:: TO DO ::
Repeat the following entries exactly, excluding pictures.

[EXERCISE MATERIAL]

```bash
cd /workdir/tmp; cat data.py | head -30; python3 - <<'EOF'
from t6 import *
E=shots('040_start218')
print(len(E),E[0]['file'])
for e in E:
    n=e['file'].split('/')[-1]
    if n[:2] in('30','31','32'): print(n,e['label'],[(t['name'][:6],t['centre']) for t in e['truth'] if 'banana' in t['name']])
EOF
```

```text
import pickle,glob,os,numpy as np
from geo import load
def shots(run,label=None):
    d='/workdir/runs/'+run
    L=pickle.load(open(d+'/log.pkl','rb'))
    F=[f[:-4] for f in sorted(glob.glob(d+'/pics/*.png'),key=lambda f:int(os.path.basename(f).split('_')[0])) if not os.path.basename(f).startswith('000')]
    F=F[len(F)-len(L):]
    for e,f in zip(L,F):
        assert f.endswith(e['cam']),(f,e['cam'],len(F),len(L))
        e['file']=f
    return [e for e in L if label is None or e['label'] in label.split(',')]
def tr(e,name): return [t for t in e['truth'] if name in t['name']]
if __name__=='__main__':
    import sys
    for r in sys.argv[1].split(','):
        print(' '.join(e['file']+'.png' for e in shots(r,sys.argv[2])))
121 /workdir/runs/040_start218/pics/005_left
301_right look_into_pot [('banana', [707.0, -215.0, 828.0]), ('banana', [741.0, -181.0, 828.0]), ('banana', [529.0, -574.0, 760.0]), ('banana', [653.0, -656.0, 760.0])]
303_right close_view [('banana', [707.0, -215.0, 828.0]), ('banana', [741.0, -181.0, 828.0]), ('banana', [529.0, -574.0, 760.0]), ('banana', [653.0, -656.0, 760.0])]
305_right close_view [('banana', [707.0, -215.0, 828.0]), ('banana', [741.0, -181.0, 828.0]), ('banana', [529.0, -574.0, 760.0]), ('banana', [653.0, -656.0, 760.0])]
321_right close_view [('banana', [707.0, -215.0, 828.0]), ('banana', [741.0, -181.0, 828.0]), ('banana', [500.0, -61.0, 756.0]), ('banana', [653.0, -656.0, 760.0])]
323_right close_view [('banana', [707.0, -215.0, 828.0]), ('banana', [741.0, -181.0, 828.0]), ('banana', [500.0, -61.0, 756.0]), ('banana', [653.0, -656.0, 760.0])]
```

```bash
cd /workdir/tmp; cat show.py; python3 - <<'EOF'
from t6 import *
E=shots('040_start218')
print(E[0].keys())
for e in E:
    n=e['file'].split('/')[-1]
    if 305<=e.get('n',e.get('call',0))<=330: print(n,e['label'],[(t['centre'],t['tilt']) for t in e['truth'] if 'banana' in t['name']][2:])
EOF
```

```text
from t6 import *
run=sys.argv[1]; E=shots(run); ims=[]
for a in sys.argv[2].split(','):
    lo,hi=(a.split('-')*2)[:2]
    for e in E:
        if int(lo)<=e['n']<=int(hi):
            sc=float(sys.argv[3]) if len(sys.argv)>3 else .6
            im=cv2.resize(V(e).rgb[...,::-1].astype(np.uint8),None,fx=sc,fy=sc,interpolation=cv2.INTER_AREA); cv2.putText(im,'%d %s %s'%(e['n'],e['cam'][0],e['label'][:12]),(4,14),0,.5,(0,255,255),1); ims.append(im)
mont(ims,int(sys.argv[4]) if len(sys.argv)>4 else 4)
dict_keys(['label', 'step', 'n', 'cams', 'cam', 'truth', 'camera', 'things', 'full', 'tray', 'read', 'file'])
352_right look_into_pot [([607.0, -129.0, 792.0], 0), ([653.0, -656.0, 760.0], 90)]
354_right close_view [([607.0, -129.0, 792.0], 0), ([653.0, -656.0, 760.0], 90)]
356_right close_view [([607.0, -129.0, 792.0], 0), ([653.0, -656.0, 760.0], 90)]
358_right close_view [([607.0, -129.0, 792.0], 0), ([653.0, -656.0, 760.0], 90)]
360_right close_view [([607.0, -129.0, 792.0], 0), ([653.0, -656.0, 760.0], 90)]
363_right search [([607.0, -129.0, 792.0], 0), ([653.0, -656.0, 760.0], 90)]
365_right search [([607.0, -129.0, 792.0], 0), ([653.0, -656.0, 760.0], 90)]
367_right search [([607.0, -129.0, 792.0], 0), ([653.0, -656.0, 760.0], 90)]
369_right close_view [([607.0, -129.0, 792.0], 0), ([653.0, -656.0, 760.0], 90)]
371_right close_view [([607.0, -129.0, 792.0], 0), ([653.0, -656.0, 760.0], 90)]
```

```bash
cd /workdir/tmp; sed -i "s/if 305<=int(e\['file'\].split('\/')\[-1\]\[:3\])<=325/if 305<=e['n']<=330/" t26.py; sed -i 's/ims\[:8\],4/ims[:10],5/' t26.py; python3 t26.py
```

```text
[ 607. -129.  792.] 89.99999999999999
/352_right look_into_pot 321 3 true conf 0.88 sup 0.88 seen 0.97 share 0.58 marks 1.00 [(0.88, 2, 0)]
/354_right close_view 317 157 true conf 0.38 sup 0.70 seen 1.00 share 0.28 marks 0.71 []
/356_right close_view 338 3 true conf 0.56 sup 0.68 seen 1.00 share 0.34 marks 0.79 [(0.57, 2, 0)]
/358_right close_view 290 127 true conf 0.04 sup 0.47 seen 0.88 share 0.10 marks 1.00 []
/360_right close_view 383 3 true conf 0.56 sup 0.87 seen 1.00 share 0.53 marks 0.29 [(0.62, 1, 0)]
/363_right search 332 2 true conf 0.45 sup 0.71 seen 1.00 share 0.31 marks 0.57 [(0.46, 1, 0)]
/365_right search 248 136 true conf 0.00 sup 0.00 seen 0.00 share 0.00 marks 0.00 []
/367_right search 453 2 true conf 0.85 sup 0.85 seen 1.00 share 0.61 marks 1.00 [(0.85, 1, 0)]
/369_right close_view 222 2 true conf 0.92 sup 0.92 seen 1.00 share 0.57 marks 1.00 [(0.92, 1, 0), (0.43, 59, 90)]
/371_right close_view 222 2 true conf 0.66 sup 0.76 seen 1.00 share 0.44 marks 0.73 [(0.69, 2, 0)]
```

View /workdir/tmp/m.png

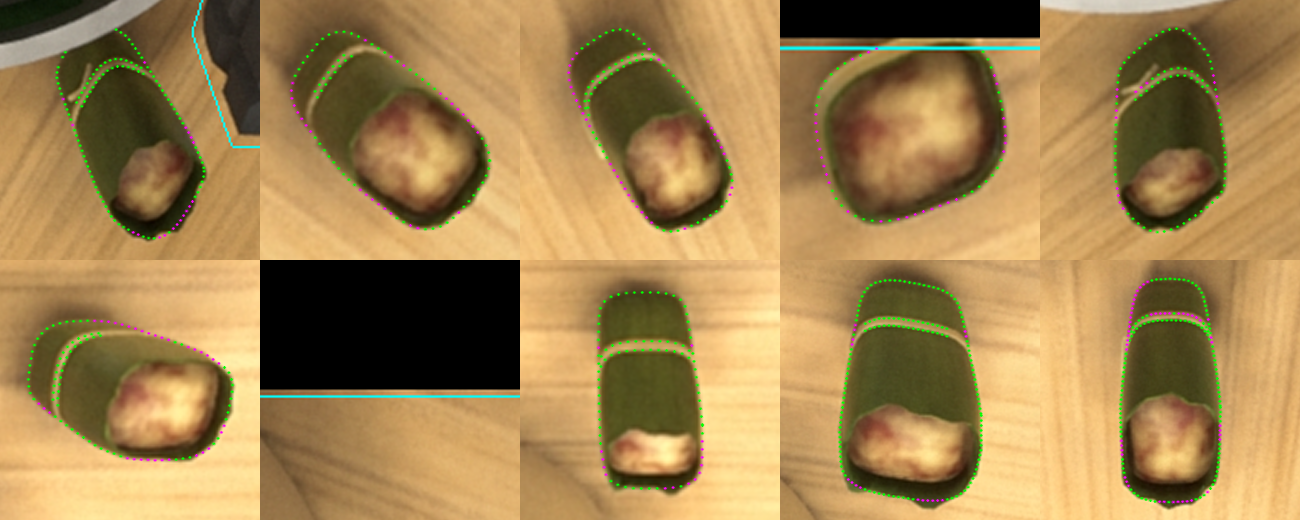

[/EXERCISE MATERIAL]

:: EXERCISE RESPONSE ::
```bash
cd /workdir/tmp; cat data.py | head -30; python3 - <<'EOF'
from t6 import *
E=shots('040_start218')
print(len(E),E[0]['file'])
for e in E:
    n=e['file'].split('/')[-1]
    if n[:2] in('30','31','32'): print(n,e['label'],[(t['name'][:6],t['centre']) for t in e['truth'] if 'banana' in t['name']])
EOF
```

```text
import pickle,glob,os,numpy as np
from geo import load
def shots(run,label=None):
    d='/workdir/runs/'+run
    L=pickle.load(open(d+'/log.pkl','rb'))
    F=[f[:-4] for f in sorted(glob.glob(d+'/pics/*.png'),key=lambda f:int(os.path.basename(f).split('_')[0])) if not os.path.basename(f).startswith('000')]
    F=F[len(F)-len(L):]
    for e,f in zip(L,F):
        assert f.endswith(e['cam']),(f,e['cam'],len(F),len(L))
        e['file']=f
    return [e for e in L if label is None or e['label'] in label.split(',')]
def tr(e,name): return [t for t in e['truth'] if name in t['name']]
if __name__=='__main__':
    import sys
    for r in sys.argv[1].split(','):
        print(' '.join(e['file']+'.png' for e in shots(r,sys.argv[2])))
121 /workdir/runs/040_start218/pics/005_left
301_right look_into_pot [('banana', [707.0, -215.0, 828.0]), ('banana', [741.0, -181.0, 828.0]), ('banana', [529.0, -574.0, 760.0]), ('banana', [653.0, -656.0, 760.0])]
303_right close_view [('banana', [707.0, -215.0, 828.0]), ('banana', [741.0, -181.0, 828.0]), ('banana', [529.0, -574.0, 760.0]), ('banana', [653.0, -656.0, 760.0])]
305_right close_view [('banana', [707.0, -215.0, 828.0]), ('banana', [741.0, -181.0, 828.0]), ('banana', [529.0, -574.0, 760.0]), ('banana', [653.0, -656.0, 760.0])]
321_right close_view [('banana', [707.0, -215.0, 828.0]), ('banana', [741.0, -181.0, 828.0]), ('banana', [500.0, -61.0, 756.0]), ('banana', [653.0, -656.0, 760.0])]
323_right close_view [('banana', [707.0, -215.0, 828.0]), ('banana', [741.0, -181.0, 828.0]), ('banana', [500.0, -61.0, 756.0]), ('banana', [653.0, -656.0, 760.0])]
```

```bash
cd /workdir/tmp; cat show.py; python3 - <<'EOF'
from t6 import *
E=shots('040_start218')
print(E[0].keys())
for e in E:
    n=e['file'].split('/')[-1]
    if 305<=e.get('n',e.get('call',0))<=330: print(n,e['label'],[(t['centre'],t['tilt']) for t in e['truth'] if 'banana' in t['name']][2:])
EOF
```

```text
from t6 import *
run=sys.argv[1]; E=shots(run); ims=[]
for a in sys.argv[2].split(','):
    lo,hi=(a.split('-')*2)[:2]
    for e in E:
        if int(lo)<=e['n']<=int(hi):
            sc=float(sys.argv[3]) if len(sys.argv)>3 else .6
            im=cv2.resize(V(e).rgb[...,::-1].astype(np.uint8),None,fx=sc,fy=sc,interpolation=cv2.INTER_AREA); cv2.putText(im,'%d %s %s'%(e['n'],e['cam'][0],e['label'][:12]),(4,14),0,.5,(0,255,255),1); ims.append(im)
mont(ims,int(sys.argv[4]) if len(sys.argv)>4 else 4)
dict_keys(['label', 'step', 'n', 'cams', 'cam', 'truth', 'camera', 'things', 'full', 'tray', 'read', 'file'])
352_right look_into_pot [([607.0, -129.0, 792.0], 0), ([653.0, -656.0, 760.0], 90)]
354_right close_view [([607.0, -129.0, 792.0], 0), ([653.0, -656.0, 760.0], 90)]
356_right close_view [([607.0, -129.0, 792.0], 0), ([653.0, -656.0, 760.0], 90)]
358_right close_view [([607.0, -129.0, 792.0], 0), ([653.0, -656.0, 760.0], 90)]
360_right close_view [([607.0, -129.0, 792.0], 0), ([653.0, -656.0, 760.0], 90)]
363_right search [([607.0, -129.0, 792.0], 0), ([653.0, -656.0, 760.0], 90)]
365_right search [([607.0, -129.0, 792.0], 0), ([653.0, -656.0, 760.0], 90)]
367_right search [([607.0, -129.0, 792.0], 0), ([653.0, -656.0, 760.0], 90)]
369_right close_view [([607.0, -129.0, 792.0], 0), ([653.0, -656.0, 760.0], 90)]
371_right close_view [([607.0, -129.0, 792.0], 0), ([653.0, -656.0, 760.0], 90)]
```

```bash
cd /workdir/tmp; sed -i "s/if 305<=int(e\['file'\].split('\/')\[-1\]\[:3\])<=325/if 305<=e['n']<=330/" t26.py; sed -i 's/ims\[:8\],4/ims[:10],5/' t26.py; python3 t26.py
```

```text
[ 607. -129.  792.] 89.99999999999999
/352_right look_into_pot 321 3 true conf 0.88 sup 0.88 seen 0.97 share 0.58 marks 1.00 [(0.88, 2, 0)]
/354_right close_view 317 157 true conf 0.38 sup 0.70 seen 1.00 share 0.28 marks 0.71 []
/356_right close_view 338 3 true conf 0.56 sup 0.68 seen 1.00 share 0.34 marks 0.79 [(0.57, 2, 0)]
/358_right close_view 290 127 true conf 0.04 sup 0.47 seen 0.88 share 0.10 marks 1.00 []
/360_right close_view 383 3 true conf 0.56 sup 0.87 seen 1.00 share 0.53 marks 0.29 [(0.62, 1, 0)]
/363_right search 332 2 true conf 0.45 sup 0.71 seen 1.00 share 0.31 marks 0.57 [(0.46, 1, 0)]
/365_right search 248 136 true conf 0.00 sup 0.00 seen 0.00 share 0.00 marks 0.00 []
/367_right search 453 2 true conf 0.85 sup 0.85 seen 1.00 share 0.61 marks 1.00 [(0.85, 1, 0)]
/369_right close_view 222 2 true conf 0.92 sup 0.92 seen 1.00 share 0.57 marks 1.00 [(0.92, 1, 0), (0.43, 59, 90)]
/371_right close_view 222 2 true conf 0.66 sup 0.76 seen 1.00 share 0.44 marks 0.73 [(0.69, 2, 0)]
```

View /workdir/tmp/m.png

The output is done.